If it wasn’t clear the city of LA doesn’t care about the Rams, look at its stadium during games. They have been struggling to fill up the “Coliseum.” The issue with teams in big cities is the incredibly fickle fans that tend to live there. They only want to see teams that win ie: Warriors, Lakers, Angels, Dodgers, etc. So, it isn’t surprising that nobody wants to watch a “Middle-school offense” as described by RB Todd Gurley.
To recapture the hearts of former fans?
My next thought was that maybe the Chargers are trying to grab a piece of the large "unclaimed" Los Angeles population by moving a team that once played in LA, back to LA. This is much like the Rams are trying to do now. There is another huge problem with this idea: Los Angeles is full of Oakland Raiders fans. As reported in the LA Times, “It would have to then be clear that the Raiders could not make it work in Oakland. At that point, NFL owners should realize that while Las Vegas is a nice attraction, Los Angeles is the only other logical home for the Raiders, besides Oakland, because in many ways it already is their home.” If you watched the Oakland Raiders vs Los Angeles Rams game earlier this season, you wouldn’t have guessed that the Rams were the home team. This was due to the large flood of black and silver seen throughout the stands.

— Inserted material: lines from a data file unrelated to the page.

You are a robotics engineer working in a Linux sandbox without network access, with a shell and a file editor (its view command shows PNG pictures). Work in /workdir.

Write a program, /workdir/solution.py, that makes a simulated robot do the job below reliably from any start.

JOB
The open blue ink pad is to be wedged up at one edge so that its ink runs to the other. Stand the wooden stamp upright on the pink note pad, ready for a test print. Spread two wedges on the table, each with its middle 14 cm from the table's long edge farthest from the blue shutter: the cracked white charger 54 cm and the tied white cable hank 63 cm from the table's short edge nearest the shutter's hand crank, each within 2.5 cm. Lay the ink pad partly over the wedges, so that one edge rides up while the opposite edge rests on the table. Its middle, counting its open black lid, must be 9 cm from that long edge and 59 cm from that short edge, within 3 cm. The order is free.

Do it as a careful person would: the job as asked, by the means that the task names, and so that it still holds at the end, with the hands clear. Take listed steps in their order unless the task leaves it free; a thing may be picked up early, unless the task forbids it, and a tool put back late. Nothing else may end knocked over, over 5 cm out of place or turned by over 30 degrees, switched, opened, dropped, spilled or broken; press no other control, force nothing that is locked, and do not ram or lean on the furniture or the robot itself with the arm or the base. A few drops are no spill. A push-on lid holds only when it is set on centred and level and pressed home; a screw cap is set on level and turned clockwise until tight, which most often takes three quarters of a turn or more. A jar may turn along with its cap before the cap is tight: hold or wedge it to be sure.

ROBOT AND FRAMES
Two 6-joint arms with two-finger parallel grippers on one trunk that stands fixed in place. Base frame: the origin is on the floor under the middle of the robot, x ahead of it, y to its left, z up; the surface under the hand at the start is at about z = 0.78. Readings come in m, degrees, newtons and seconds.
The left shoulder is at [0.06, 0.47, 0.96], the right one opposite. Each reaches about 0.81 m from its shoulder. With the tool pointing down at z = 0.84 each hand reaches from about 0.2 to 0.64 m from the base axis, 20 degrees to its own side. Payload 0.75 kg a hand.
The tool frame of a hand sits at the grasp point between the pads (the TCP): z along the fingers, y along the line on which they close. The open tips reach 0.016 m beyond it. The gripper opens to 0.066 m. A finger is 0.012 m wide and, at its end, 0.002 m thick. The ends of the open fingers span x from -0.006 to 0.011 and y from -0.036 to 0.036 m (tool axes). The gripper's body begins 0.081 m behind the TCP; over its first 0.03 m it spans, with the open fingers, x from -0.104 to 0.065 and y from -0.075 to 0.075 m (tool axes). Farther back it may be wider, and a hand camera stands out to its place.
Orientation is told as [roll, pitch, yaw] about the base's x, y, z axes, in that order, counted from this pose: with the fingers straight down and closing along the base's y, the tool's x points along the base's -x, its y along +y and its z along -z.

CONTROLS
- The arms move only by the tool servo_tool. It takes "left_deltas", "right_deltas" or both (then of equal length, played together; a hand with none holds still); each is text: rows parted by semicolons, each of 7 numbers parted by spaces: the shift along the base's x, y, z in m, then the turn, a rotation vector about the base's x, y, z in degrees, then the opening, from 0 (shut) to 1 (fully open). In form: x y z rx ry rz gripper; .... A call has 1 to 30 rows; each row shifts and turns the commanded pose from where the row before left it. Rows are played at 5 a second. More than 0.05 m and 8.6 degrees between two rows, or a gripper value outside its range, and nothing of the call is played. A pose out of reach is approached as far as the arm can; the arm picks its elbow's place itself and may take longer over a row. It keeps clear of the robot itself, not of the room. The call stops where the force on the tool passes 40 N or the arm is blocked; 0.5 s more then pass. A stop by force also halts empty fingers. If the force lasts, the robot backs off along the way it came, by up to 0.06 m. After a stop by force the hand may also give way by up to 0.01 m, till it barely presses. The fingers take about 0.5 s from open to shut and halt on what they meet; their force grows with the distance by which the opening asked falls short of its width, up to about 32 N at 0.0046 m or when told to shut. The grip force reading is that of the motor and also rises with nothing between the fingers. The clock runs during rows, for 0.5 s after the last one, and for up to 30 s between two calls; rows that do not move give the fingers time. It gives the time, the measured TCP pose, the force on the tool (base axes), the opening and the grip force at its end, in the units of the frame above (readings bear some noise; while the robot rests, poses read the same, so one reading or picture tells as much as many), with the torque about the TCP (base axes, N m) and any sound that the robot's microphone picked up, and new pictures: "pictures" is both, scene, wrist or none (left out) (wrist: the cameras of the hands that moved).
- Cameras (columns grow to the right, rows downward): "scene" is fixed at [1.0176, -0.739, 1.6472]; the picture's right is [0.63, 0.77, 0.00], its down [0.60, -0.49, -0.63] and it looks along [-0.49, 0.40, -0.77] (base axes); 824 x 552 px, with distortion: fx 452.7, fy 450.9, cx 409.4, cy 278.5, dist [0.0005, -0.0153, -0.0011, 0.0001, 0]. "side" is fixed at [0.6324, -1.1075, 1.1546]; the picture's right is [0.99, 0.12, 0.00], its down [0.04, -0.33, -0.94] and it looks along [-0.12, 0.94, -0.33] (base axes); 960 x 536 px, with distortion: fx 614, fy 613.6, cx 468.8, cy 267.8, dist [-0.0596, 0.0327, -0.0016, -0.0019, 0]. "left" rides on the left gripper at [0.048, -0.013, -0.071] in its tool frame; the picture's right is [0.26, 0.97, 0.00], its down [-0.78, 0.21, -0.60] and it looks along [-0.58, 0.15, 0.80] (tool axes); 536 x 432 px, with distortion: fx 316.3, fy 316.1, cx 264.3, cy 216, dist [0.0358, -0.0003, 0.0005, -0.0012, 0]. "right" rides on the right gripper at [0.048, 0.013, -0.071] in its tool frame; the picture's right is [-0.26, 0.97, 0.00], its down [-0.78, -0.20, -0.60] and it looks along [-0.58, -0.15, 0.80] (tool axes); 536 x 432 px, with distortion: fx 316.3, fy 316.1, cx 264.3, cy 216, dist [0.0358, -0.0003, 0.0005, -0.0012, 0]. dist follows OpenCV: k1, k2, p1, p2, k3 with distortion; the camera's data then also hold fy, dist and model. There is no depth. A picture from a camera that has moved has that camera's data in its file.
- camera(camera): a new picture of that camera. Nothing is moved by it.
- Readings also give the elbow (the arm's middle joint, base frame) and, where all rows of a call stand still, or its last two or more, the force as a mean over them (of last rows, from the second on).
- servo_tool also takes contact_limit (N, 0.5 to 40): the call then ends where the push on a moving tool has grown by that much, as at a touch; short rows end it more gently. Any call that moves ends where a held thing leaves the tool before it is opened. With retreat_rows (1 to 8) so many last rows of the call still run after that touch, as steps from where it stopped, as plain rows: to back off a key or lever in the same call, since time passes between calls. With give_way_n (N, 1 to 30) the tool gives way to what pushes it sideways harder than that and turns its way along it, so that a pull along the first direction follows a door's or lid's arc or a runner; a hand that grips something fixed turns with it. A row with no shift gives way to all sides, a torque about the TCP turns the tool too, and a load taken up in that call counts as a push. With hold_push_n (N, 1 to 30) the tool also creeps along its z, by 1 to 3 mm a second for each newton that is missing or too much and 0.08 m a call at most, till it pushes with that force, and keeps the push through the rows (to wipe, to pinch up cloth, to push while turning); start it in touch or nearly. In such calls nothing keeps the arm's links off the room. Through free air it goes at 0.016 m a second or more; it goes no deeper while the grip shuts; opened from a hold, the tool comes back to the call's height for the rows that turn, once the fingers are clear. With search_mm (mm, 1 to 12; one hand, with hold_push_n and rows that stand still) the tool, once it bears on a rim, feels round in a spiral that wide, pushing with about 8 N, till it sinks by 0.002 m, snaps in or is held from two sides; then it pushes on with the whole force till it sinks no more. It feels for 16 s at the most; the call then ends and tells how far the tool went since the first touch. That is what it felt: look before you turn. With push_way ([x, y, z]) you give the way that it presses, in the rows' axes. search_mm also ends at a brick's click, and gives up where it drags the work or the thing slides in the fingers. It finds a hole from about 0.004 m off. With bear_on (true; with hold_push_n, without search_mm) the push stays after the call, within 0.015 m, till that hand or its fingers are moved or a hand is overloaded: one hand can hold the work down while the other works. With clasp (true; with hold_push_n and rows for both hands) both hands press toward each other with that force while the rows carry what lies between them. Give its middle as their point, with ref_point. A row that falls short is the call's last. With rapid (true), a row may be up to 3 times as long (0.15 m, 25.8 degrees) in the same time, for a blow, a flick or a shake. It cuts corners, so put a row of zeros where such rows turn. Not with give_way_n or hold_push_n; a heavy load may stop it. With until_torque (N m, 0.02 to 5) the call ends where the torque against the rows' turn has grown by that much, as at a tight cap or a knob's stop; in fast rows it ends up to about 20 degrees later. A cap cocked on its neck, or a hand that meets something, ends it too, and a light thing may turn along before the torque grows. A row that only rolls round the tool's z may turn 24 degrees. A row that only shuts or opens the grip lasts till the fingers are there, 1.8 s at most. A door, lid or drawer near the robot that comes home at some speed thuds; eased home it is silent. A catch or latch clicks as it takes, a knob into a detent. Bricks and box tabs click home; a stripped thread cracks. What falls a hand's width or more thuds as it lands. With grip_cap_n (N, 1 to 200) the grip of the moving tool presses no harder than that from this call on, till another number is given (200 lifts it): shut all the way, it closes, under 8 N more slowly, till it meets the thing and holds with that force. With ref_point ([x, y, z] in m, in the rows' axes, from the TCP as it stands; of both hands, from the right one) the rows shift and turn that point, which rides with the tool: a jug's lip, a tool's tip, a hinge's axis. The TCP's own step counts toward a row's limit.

The truth is that the Raiders have been able to attract a fan base in Los Angeles that very few franchises have been able to attract in general. As mentioned in the same LA Times article, “‘It’s a culture thing around here, and it’s been that way for a while,’ said Tony, 55. ‘It’s an inner-city culture, black, Latino, everyone following the mystique of an underdog team, something many people in all parts of Los Angeles can relate to.’” It’s obvious that Los Angeles still has the fan base to support the team, even after all these years after returning to Oakland. And with the Raiders rumored to move to Las Vegas, or even San Diego, it leads to the question of why did the NFL not think this through at all? Out of all three former LA teams, they chose the two that nobody in the city actually cares about. The Raiders are young, exciting, and unlike the Chargers and Rams, they don’t suck.
All this talk about which teams should and shouldn’t be in LA leads to another question: does Los Angeles even care about football? In a poll taken by SurveyUSA, only 37% mentioned that an NFL team coming to LA was “very important” to them. The USC Trojans have been the go to team for almost 20 years and that may be a difficult mold to break for the Rams’ and Chargers’ ownership groups. While of course this number could change in the future, how big are you going to be able to grow two mediocre teams' fan bases while already being in a city that supports other teams?
So why is Los Angeles, a city that shows no interest in even one NFL team, getting a second one? Meanwhile two markets that loved their teams in St. Louis and San Diego are losing theirs? Is it because it is more profitable for a team to be in LA? Or is it because another NFL owner blackmailed a team into relocation? For a league that often says “Football is Family,” it is shocking how often they fail to live up to that motto. Whether it’s the Oilers, Browns, and Colts moving in the 90’s, or the Los Angeles situation now, time and time again the NFL has gone on to show us that they don’t care about their fans, or better yet their players; they care about filling their pockets. As best said by the LA Times following the announcement of the Chargers' “homecoming”: "We Don't Want You."